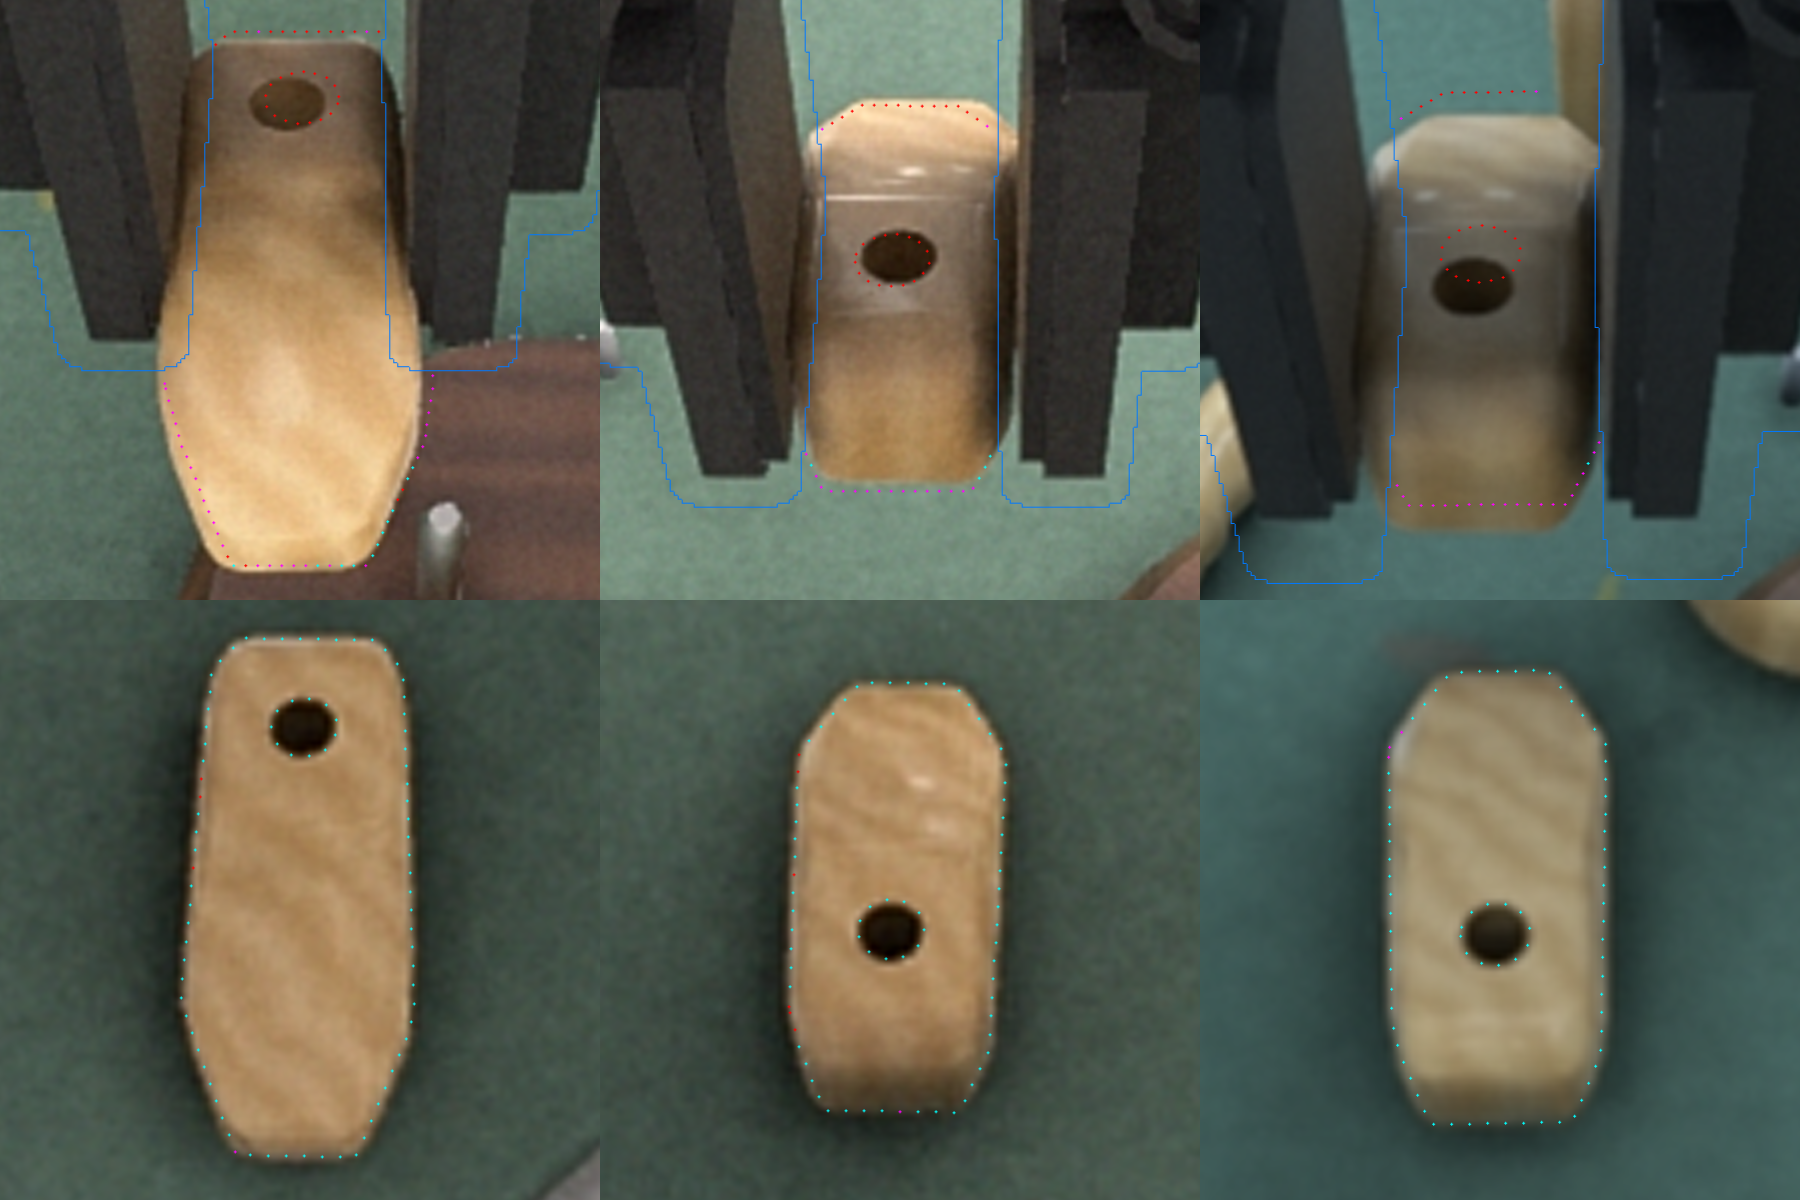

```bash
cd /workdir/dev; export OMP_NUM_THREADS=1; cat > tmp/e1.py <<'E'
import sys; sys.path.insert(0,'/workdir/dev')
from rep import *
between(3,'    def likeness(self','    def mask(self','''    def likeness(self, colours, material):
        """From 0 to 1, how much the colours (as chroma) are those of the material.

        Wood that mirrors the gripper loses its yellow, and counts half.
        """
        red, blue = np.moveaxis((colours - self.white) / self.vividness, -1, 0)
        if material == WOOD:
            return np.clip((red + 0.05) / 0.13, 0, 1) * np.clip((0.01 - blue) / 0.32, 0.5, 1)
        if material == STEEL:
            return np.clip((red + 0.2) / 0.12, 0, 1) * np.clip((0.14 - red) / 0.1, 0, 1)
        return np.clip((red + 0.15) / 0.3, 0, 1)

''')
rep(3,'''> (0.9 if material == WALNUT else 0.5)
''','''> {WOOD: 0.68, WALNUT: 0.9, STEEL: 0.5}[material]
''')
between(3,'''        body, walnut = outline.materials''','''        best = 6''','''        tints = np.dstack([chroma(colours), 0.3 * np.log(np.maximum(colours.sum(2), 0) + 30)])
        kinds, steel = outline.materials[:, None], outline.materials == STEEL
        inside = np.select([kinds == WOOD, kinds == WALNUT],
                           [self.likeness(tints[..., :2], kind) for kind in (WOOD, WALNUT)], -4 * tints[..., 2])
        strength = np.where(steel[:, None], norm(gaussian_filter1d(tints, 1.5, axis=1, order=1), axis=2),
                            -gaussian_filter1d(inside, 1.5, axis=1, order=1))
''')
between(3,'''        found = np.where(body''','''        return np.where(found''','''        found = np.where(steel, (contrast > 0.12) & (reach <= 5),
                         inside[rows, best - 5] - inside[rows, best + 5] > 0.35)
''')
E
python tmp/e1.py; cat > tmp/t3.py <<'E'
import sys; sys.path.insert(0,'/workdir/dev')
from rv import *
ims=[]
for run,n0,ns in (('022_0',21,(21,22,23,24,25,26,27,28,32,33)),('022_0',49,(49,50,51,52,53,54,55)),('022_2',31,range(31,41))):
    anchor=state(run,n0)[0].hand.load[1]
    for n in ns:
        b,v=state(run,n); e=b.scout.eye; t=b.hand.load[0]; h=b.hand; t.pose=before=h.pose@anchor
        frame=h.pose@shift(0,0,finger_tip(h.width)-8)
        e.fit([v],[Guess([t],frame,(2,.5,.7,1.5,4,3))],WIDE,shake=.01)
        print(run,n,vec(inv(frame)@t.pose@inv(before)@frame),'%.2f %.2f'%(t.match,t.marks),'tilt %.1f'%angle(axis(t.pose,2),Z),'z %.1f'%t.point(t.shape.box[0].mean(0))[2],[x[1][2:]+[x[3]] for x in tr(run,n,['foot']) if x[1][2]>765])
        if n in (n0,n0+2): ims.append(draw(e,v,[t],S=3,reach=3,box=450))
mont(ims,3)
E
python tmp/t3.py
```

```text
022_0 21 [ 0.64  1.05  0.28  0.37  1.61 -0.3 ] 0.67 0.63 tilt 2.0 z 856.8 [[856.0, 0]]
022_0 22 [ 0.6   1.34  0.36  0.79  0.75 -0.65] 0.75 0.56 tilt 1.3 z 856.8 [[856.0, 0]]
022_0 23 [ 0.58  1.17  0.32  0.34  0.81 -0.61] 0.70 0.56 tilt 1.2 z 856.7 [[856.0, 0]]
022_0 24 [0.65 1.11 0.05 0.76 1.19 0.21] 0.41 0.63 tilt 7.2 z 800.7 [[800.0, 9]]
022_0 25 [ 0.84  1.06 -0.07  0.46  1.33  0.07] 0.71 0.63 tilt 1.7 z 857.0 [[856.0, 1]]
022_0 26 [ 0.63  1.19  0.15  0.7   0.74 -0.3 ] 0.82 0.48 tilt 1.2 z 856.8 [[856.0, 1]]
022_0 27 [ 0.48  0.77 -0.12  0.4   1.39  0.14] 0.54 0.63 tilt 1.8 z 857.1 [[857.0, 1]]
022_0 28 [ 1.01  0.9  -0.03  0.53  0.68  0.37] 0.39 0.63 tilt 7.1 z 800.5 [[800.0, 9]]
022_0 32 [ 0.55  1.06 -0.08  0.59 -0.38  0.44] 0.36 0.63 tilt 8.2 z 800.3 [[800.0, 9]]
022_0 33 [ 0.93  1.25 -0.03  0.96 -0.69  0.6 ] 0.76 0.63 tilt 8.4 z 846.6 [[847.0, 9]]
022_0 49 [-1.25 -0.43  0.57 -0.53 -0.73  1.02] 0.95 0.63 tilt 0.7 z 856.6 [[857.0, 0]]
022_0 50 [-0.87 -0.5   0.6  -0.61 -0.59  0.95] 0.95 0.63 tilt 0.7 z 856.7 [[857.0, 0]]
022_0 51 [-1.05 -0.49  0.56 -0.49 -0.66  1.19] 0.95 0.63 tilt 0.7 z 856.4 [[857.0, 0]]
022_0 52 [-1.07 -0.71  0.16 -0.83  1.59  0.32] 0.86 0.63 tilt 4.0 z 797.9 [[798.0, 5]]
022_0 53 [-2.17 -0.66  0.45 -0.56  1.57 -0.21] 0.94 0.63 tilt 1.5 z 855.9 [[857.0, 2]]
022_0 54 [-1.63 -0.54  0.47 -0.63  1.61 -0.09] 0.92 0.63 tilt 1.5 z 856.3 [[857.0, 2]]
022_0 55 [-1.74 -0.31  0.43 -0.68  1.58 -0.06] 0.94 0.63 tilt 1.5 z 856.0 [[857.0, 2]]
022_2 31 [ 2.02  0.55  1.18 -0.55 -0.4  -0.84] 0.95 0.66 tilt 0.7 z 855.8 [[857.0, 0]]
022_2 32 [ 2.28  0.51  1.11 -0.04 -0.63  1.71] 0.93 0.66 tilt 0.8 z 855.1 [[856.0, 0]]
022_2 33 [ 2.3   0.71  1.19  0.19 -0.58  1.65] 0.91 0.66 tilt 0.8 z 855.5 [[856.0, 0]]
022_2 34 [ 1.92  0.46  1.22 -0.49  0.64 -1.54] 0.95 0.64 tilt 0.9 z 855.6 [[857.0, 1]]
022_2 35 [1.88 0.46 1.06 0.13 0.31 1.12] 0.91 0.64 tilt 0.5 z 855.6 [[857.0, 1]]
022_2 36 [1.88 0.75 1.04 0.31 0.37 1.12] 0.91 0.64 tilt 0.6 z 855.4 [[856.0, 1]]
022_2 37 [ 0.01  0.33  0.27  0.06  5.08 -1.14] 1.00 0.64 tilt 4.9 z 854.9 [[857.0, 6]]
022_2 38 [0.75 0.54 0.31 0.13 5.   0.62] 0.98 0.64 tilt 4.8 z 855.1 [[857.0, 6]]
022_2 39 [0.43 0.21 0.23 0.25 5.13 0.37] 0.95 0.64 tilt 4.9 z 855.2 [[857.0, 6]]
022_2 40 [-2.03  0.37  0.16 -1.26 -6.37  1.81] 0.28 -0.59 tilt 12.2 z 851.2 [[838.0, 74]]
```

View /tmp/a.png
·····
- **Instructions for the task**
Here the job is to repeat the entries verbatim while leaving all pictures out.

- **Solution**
```bash
cd /workdir/dev; export OMP_NUM_THREADS=1; cat > tmp/e1.py <<'E'
import sys; sys.path.insert(0,'/workdir/dev')
from rep import *
between(3,'    def likeness(self','    def mask(self','''    def likeness(self, colours, material):
        """From 0 to 1, how much the colours (as chroma) are those of the material.

        Wood that mirrors the gripper loses its yellow, and counts half.
        """
        red, blue = np.moveaxis((colours - self.white) / self.vividness, -1, 0)
        if material == WOOD:
            return np.clip((red + 0.05) / 0.13, 0, 1) * np.clip((0.01 - blue) / 0.32, 0.5, 1)
        if material == STEEL:
            return np.clip((red + 0.2) / 0.12, 0, 1) * np.clip((0.14 - red) / 0.1, 0, 1)
        return np.clip((red + 0.15) / 0.3, 0, 1)

''')
rep(3,'''> (0.9 if material == WALNUT else 0.5)
''','''> {WOOD: 0.68, WALNUT: 0.9, STEEL: 0.5}[material]
''')
between(3,'''        body, walnut = outline.materials''','''        best = 6''','''        tints = np.dstack([chroma(colours), 0.3 * np.log(np.maximum(colours.sum(2), 0) + 30)])
        kinds, steel = outline.materials[:, None], outline.materials == STEEL
        inside = np.select([kinds == WOOD, kinds == WALNUT],
                           [self.likeness(tints[..., :2], kind) for kind in (WOOD, WALNUT)], -4 * tints[..., 2])
        strength = np.where(steel[:, None], norm(gaussian_filter1d(tints, 1.5, axis=1, order=1), axis=2),
                            -gaussian_filter1d(inside, 1.5, axis=1, order=1))
''')
between(3,'''        found = np.where(body''','''        return np.where(found''','''        found = np.where(steel, (contrast > 0.12) & (reach <= 5),
                         inside[rows, best - 5] - inside[rows, best + 5] > 0.35)
''')
E
python tmp/e1.py; cat > tmp/t3.py <<'E'
import sys; sys.path.insert(0,'/workdir/dev')
from rv import *
ims=[]
for run,n0,ns in (('022_0',21,(21,22,23,24,25,26,27,28,32,33)),('022_0',49,(49,50,51,52,53,54,55)),('022_2',31,range(31,41))):
    anchor=state(run,n0)[0].hand.load[1]
    for n in ns:
        b,v=state(run,n); e=b.scout.eye; t=b.hand.load[0]; h=b.hand; t.pose=before=h.pose@anchor
        frame=h.pose@shift(0,0,finger_tip(h.width)-8)
        e.fit([v],[Guess([t],frame,(2,.5,.7,1.5,4,3))],WIDE,shake=.01)
        print(run,n,vec(inv(frame)@t.pose@inv(before)@frame),'%.2f %.2f'%(t.match,t.marks),'tilt %.1f'%angle(axis(t.pose,2),Z),'z %.1f'%t.point(t.shape.box[0].mean(0))[2],[x[1][2:]+[x[3]] for x in tr(run,n,['foot']) if x[1][2]>765])
        if n in (n0,n0+2): ims.append(draw(e,v,[t],S=3,reach=3,box=450))
mont(ims,3)
E
python tmp/t3.py
```

```text
022_0 21 [ 0.64  1.05  0.28  0.37  1.61 -0.3 ] 0.67 0.63 tilt 2.0 z 856.8 [[856.0, 0]]
022_0 22 [ 0.6   1.34  0.36  0.79  0.75 -0.65] 0.75 0.56 tilt 1.3 z 856.8 [[856.0, 0]]
022_0 23 [ 0.58  1.17  0.32  0.34  0.81 -0.61] 0.70 0.56 tilt 1.2 z 856.7 [[856.0, 0]]
022_0 24 [0.65 1.11 0.05 0.76 1.19 0.21] 0.41 0.63 tilt 7.2 z 800.7 [[800.0, 9]]
022_0 25 [ 0.84  1.06 -0.07  0.46  1.33  0.07] 0.71 0.63 tilt 1.7 z 857.0 [[856.0, 1]]
022_0 26 [ 0.63  1.19  0.15  0.7   0.74 -0.3 ] 0.82 0.48 tilt 1.2 z 856.8 [[856.0, 1]]
022_0 27 [ 0.48  0.77 -0.12  0.4   1.39  0.14] 0.54 0.63 tilt 1.8 z 857.1 [[857.0, 1]]
022_0 28 [ 1.01  0.9  -0.03  0.53  0.68  0.37] 0.39 0.63 tilt 7.1 z 800.5 [[800.0, 9]]
022_0 32 [ 0.55  1.06 -0.08  0.59 -0.38  0.44] 0.36 0.63 tilt 8.2 z 800.3 [[800.0, 9]]
022_0 33 [ 0.93  1.25 -0.03  0.96 -0.69  0.6 ] 0.76 0.63 tilt 8.4 z 846.6 [[847.0, 9]]
022_0 49 [-1.25 -0.43  0.57 -0.53 -0.73  1.02] 0.95 0.63 tilt 0.7 z 856.6 [[857.0, 0]]
022_0 50 [-0.87 -0.5   0.6  -0.61 -0.59  0.95] 0.95 0.63 tilt 0.7 z 856.7 [[857.0, 0]]
022_0 51 [-1.05 -0.49  0.56 -0.49 -0.66  1.19] 0.95 0.63 tilt 0.7 z 856.4 [[857.0, 0]]
022_0 52 [-1.07 -0.71  0.16 -0.83  1.59  0.32] 0.86 0.63 tilt 4.0 z 797.9 [[798.0, 5]]
022_0 53 [-2.17 -0.66  0.45 -0.56  1.57 -0.21] 0.94 0.63 tilt 1.5 z 855.9 [[857.0, 2]]
022_0 54 [-1.63 -0.54  0.47 -0.63  1.61 -0.09] 0.92 0.63 tilt 1.5 z 856.3 [[857.0, 2]]
022_0 55 [-1.74 -0.31  0.43 -0.68  1.58 -0.06] 0.94 0.63 tilt 1.5 z 856.0 [[857.0, 2]]
022_2 31 [ 2.02  0.55  1.18 -0.55 -0.4  -0.84] 0.95 0.66 tilt 0.7 z 855.8 [[857.0, 0]]
022_2 32 [ 2.28  0.51  1.11 -0.04 -0.63  1.71] 0.93 0.66 tilt 0.8 z 855.1 [[856.0, 0]]
022_2 33 [ 2.3   0.71  1.19  0.19 -0.58  1.65] 0.91 0.66 tilt 0.8 z 855.5 [[856.0, 0]]
022_2 34 [ 1.92  0.46  1.22 -0.49  0.64 -1.54] 0.95 0.64 tilt 0.9 z 855.6 [[857.0, 1]]
022_2 35 [1.88 0.46 1.06 0.13 0.31 1.12] 0.91 0.64 tilt 0.5 z 855.6 [[857.0, 1]]
022_2 36 [1.88 0.75 1.04 0.31 0.37 1.12] 0.91 0.64 tilt 0.6 z 855.4 [[856.0, 1]]
022_2 37 [ 0.01  0.33  0.27  0.06  5.08 -1.14] 1.00 0.64 tilt 4.9 z 854.9 [[857.0, 6]]
022_2 38 [0.75 0.54 0.31 0.13 5.   0.62] 0.98 0.64 tilt 4.8 z 855.1 [[857.0, 6]]
022_2 39 [0.43 0.21 0.23 0.25 5.13 0.37] 0.95 0.64 tilt 4.9 z 855.2 [[857.0, 6]]
022_2 40 [-2.03  0.37  0.16 -1.26 -6.37  1.81] 0.28 -0.59 tilt 12.2 z 851.2 [[838.0, 74]]
```

View /tmp/a.png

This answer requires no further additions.